Meerkats are abundant throughout their range and are currently not considered threatened or endangered. However, recent research has shown that they are increasingly affected by climate change. In the Kalahari, air temperatures have steadily increased over the past two decades, with mean daily air temperature now 1.5°C higher.
Researchers have found that the amount of body mass that meerkat pups gain each day decreased as daily maximum air temperature increased. That decrease in daily mass gain occurred despite the adults feeding the pups more food items on hotter days.

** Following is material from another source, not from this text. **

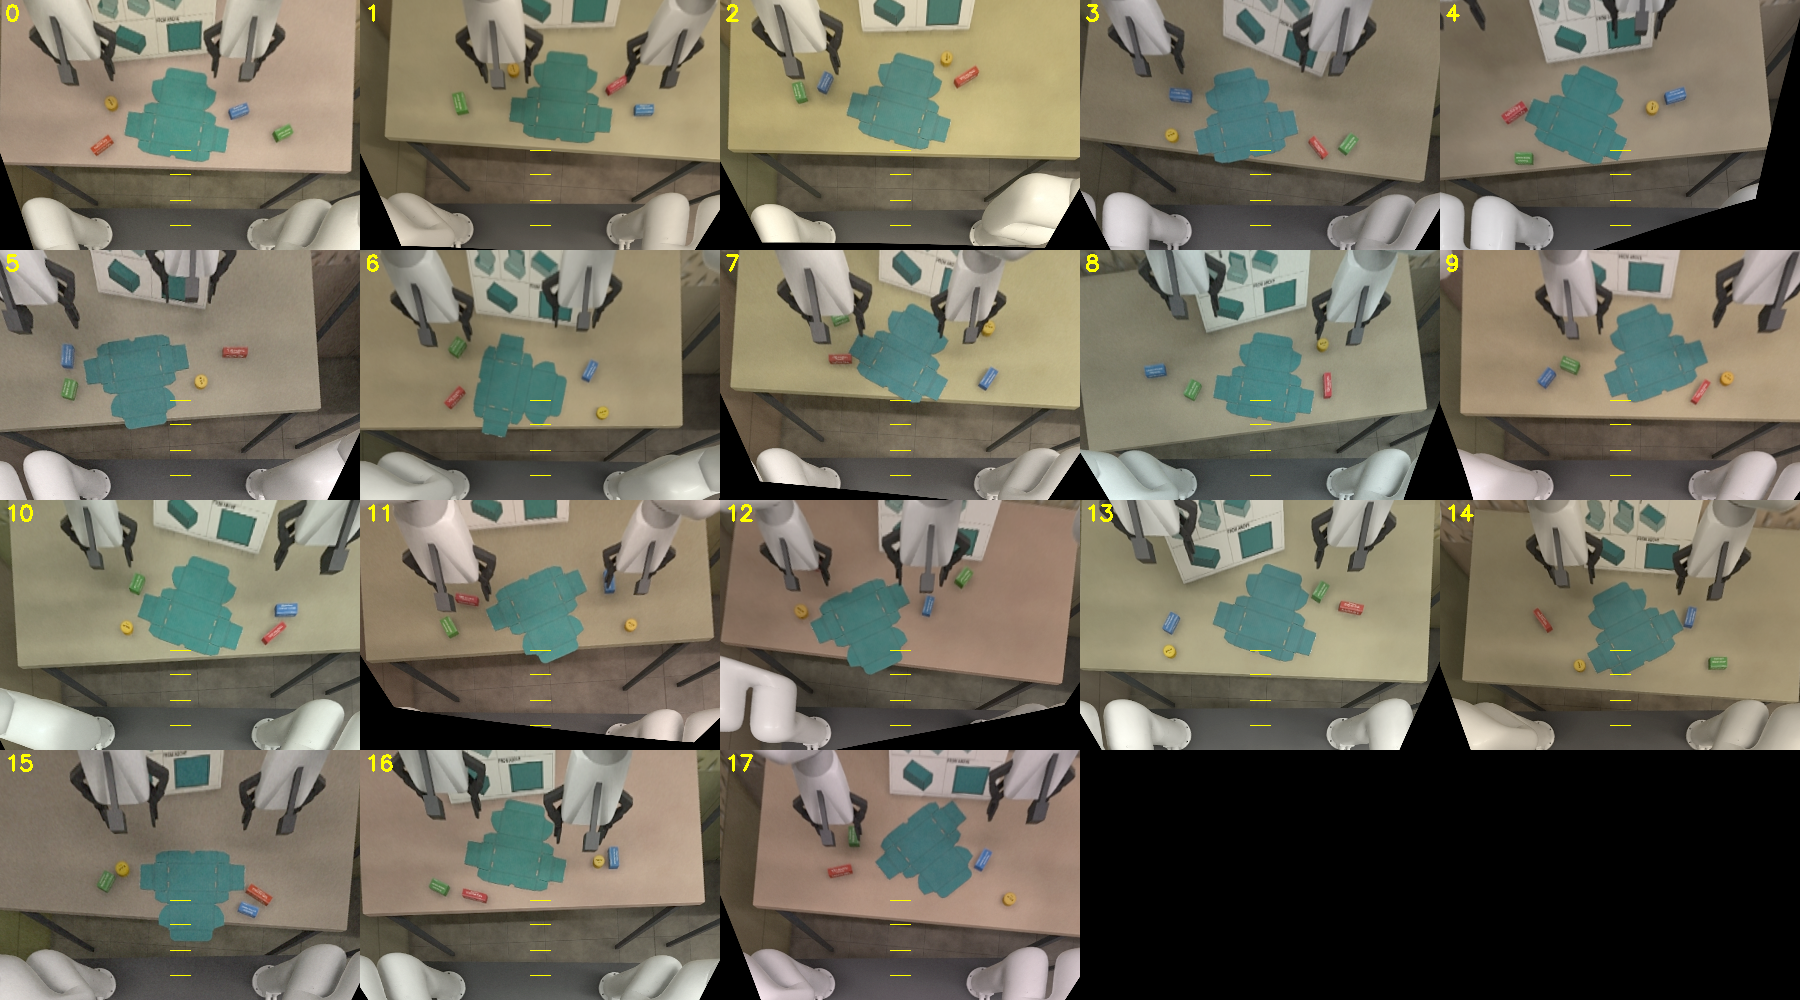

Small meerkat pups exposed to high soil temperatures and heat from the sun can dehydrate rapidly. Dehydration in turn causes breakdown of muscle and reduces growth. Meerkats rarely drink, obtaining water through their diet instead. Continued increases in air temperature associated with climate change, as well as reduced or variable rainfall in the region, are likely to make it even harder for them to meet the demands of keeping cool and obtaining sufficient food.
It has now also been found that increased temperatures cause physiological stress, making meerkats more susceptible to endemic diseases, especially tuberculosis, which can wipe out an entire family (this also applies to other animals that are prone to TB).
Thus the greatest long-term threat to the cutest mob on earth is climate change, brought on by Homo sapiens’ overpopulation and rampant consumerism.